Отказ Шекспира от устрашающего призрака имеет значительные последствия для всей драмы в целом. Главное качество призрака в пьесе это то, что он убедителен. Его ностальгия о жизни трогает, душераздирающа рассказанная им Гамлету история, но она без исступления, его поведение с Гамлетом твердое и ласковое.
Выметая ворох суеверий, Реформация оставляет в Писании веру в привидения, но меняется их объяснение. В римской католической традиции души из чистилища могут возвращаться на землю, чтобы оказать помощь живым или предупредить их об угрожающей им опасности. Один из трактатов протестантских теологов имеет много общего с шекспировской трактовкой привидения, и, как полагает Джон Довер Уильсон, Шекспир мог читать этот текст. Гипотеза кажется правдоподобной, потому что второе издание текста Людвига Лаватера «Бродящие по ночам привидения и духи…», датируемое 1596 годом, напечатано Томасом Грпдом, с которым у Шекспира были особые отношения.
Шекспир наслаивает в пьесе католические и протестантские теории о привидениях. Призрак, без всякого сомнения, упоминает о своем пребывании в чистилище. Гамлет решился воспринимать его как дух своего отца, предварительно вспомнив протестантскую теорию формы, заимствованной у ангела или дьявола.
Гамлет уничтожает всякое расстояние между призраком и собой, в противоположность учению Реформации, и отдается душой и телом мысли о мщении («…в книге мозга моего пребудет лишь твой завет, не смешанный ни с чем…», I, 5).

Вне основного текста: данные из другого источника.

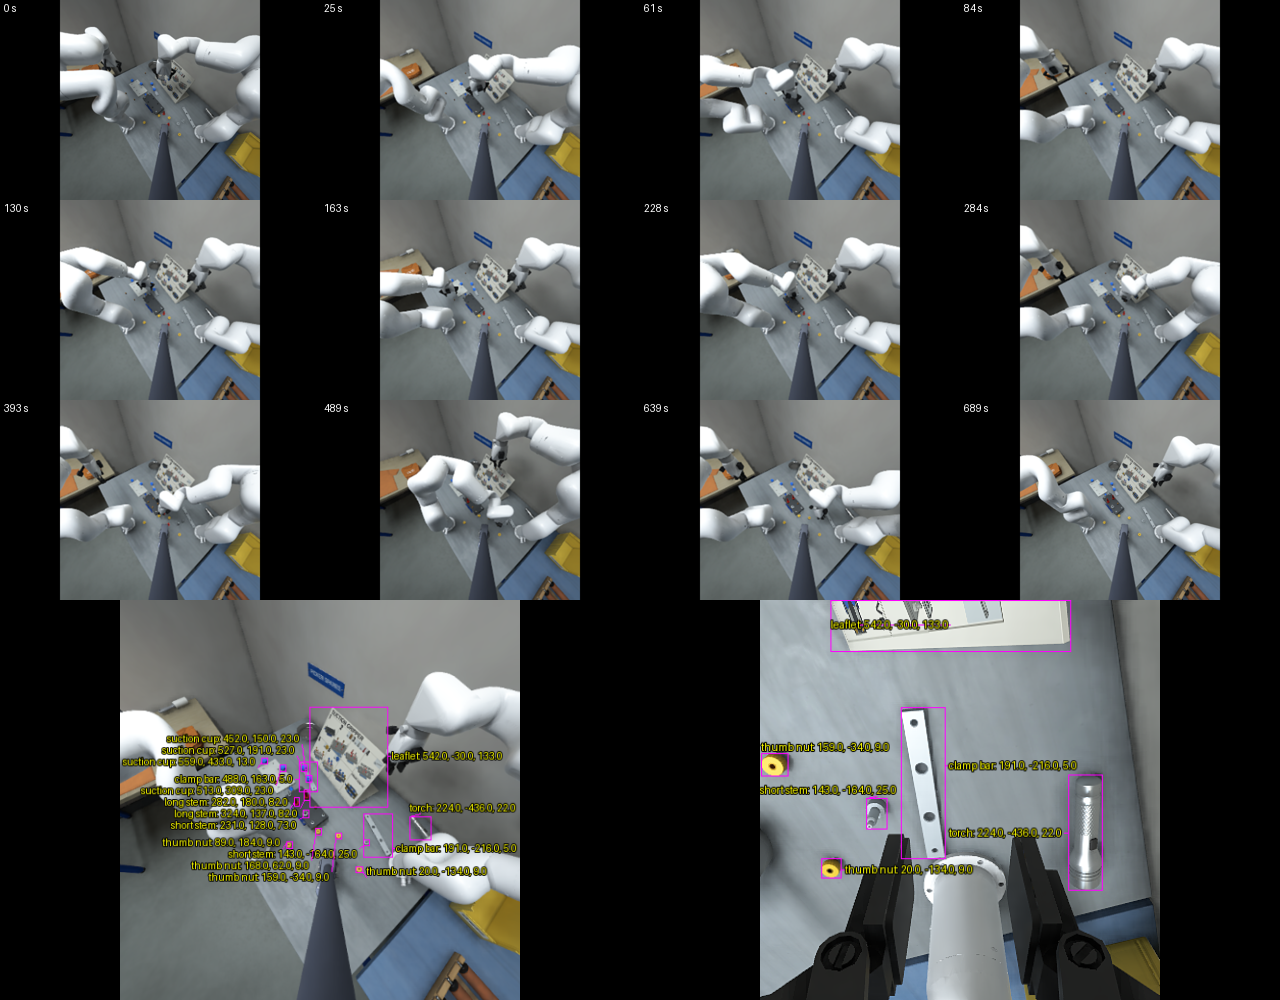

Образ призрака преследует Гамлета перед спектаклем, даваемым актерами:
Горацию:
Тогда как после представления, когда король выдал себя, доверие к призраку возвращается: «О дорогой Горацио, я за слова призрака поручился бы тысячью золотых» (III, 2).
Наконец, Гамлет отказывается от сомнения в природе привидения. Когда он убивает Клавдия, он мстит не за отца, а за оставленную мать и за себя. Следовательно, с точки зрения мести, эта пьеса шедевр амбигуэнтности. Конечно, Шекспир не ведет на сцене теологических споров, но использует существующие теологические споры, чтобы превратить пьесу в трагедию сомнения, а ее протагониста — в воплощение метафизической неясности. Потому что он не знает, встретил ли он ангела или дьявола, он моделирует свою душу в зависимости от фаз испытываемого сомнения и действует соответственно этому.

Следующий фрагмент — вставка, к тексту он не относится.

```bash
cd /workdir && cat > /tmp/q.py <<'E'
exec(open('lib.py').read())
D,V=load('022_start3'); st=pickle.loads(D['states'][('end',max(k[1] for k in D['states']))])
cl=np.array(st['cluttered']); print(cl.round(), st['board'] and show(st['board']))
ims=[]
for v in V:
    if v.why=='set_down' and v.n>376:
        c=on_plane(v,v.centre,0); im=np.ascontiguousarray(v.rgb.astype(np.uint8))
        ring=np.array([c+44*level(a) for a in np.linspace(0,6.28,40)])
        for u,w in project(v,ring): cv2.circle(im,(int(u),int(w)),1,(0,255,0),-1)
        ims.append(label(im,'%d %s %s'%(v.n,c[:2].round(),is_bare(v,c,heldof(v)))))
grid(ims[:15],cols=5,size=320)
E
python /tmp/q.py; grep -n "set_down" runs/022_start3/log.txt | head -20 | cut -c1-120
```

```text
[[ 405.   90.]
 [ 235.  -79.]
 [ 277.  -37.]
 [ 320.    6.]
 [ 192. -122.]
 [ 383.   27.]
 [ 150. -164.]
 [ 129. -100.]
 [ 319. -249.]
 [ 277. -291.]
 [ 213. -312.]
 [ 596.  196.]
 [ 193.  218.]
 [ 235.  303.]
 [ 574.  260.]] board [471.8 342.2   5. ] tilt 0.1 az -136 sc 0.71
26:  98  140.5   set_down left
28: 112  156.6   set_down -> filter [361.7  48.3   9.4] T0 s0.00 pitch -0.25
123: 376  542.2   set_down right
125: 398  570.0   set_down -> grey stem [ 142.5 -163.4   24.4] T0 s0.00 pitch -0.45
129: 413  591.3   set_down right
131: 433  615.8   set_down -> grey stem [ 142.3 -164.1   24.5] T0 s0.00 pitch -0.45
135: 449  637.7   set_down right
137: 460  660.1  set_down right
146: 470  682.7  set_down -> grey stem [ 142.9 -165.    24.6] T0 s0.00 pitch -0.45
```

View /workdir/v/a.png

В этой пьесе, где все непросто, тем более не может быть простым безумие главного персонажа. Сначала оно — избранный экран, за которым мститель сможет скрыть свои намерения, и перед нами одна из хорошо выполненных черт трагедии мщения. И именно роль шута позволяет Гамлету оставаться под маской безумия. Это позволяет ему говорить правду, обжигающую того, на кого она направлена, заставляя смеяться или улыбаться попеременно.
Гамлет удерживается на острие, отделяющем ум от безумия, и его видение мира свободно от какой-либо ортодоксальности. Слова продолжают жить, когда смысл утрачен. Полученная истина ниспровергается. Так мать, дающая жизнь ребенку, передает только смерть.

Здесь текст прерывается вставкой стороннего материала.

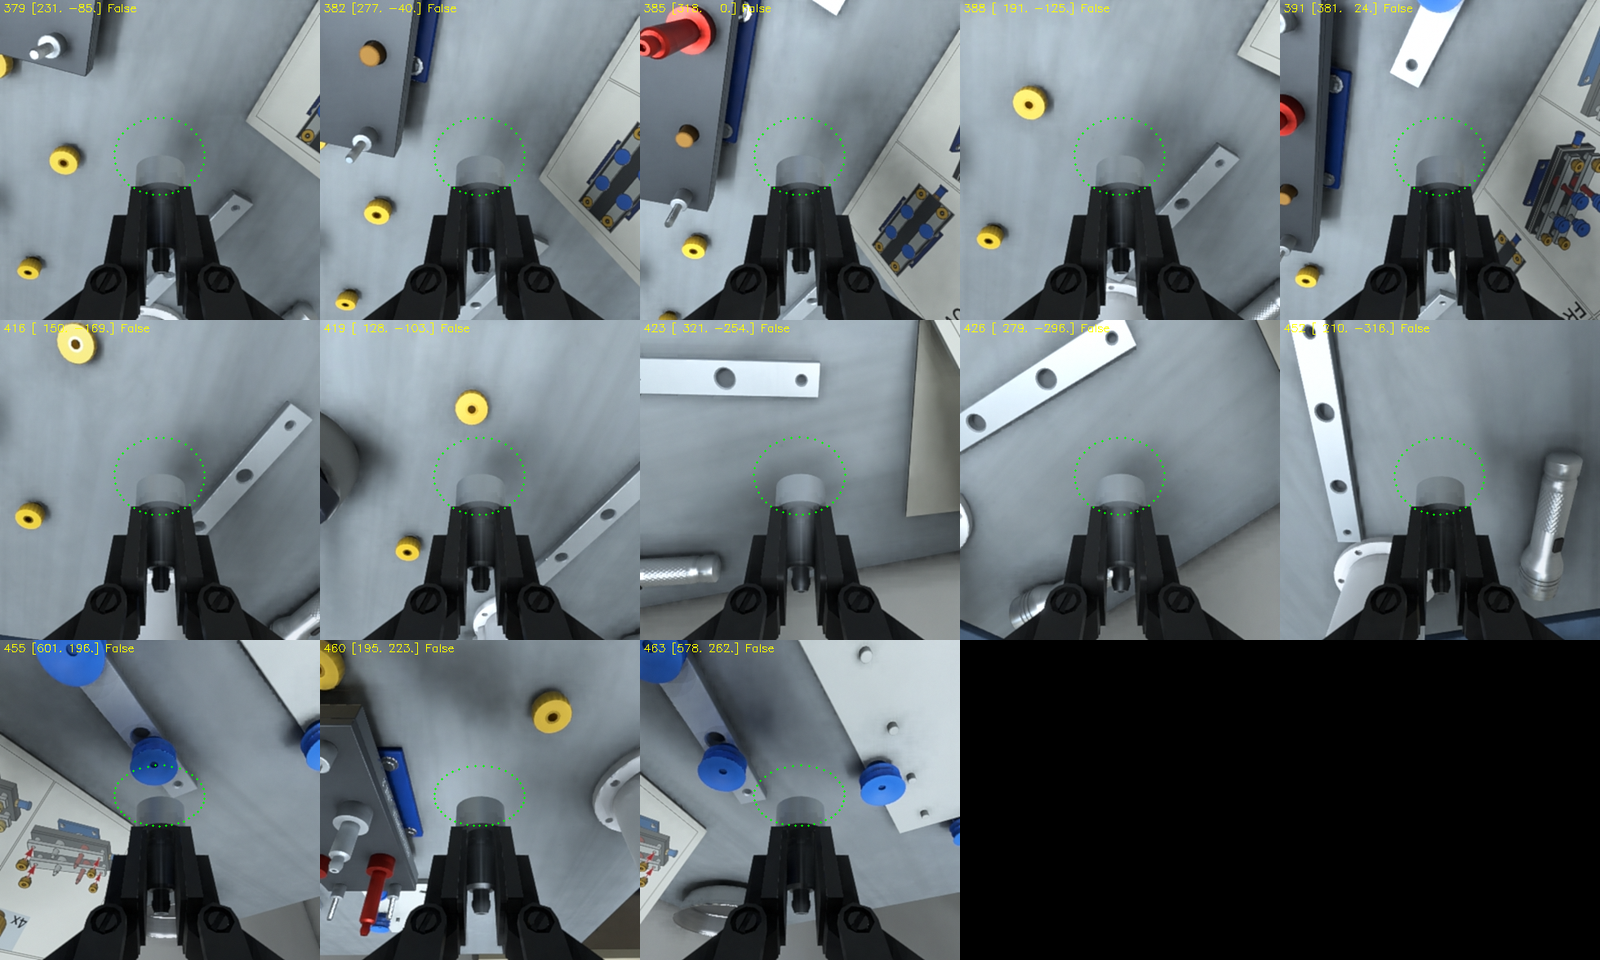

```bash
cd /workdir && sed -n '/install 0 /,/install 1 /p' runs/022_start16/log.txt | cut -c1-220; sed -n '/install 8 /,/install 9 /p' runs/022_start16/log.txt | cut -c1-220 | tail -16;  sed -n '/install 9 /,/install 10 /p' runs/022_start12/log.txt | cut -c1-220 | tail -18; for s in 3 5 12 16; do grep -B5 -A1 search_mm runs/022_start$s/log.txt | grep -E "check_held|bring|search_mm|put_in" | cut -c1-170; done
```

Когда видение нормального у антиподов не колеблется, оно туманится от одновременного восприятия двух противоположных истин, которые проникают в самую глубину субъекта в нестабильном состоянии между разумом и безумием: «О Боже, я бы мог замкнуться в ореховой скорлупе и считать себя царем бесконечного пространства, если бы мне не снились дурные сны» (II, 2, пер. Б. Пастернака). Признание, сделанное приятелям Розенкранцу и Гильденстерну, полно уныния. Оно вызвано только что приобретенной уверенностью, что истина природы вещей не единственна, а по меньшей мере, двойственна, включая точку зрения человека, проникшего в божественную истинность, которая ему гарантирует точное знание вещей, и равным образом точку зрения чувствующего субъекта как такового, со своими эмоциями. Эта дуальность раздирает сознание.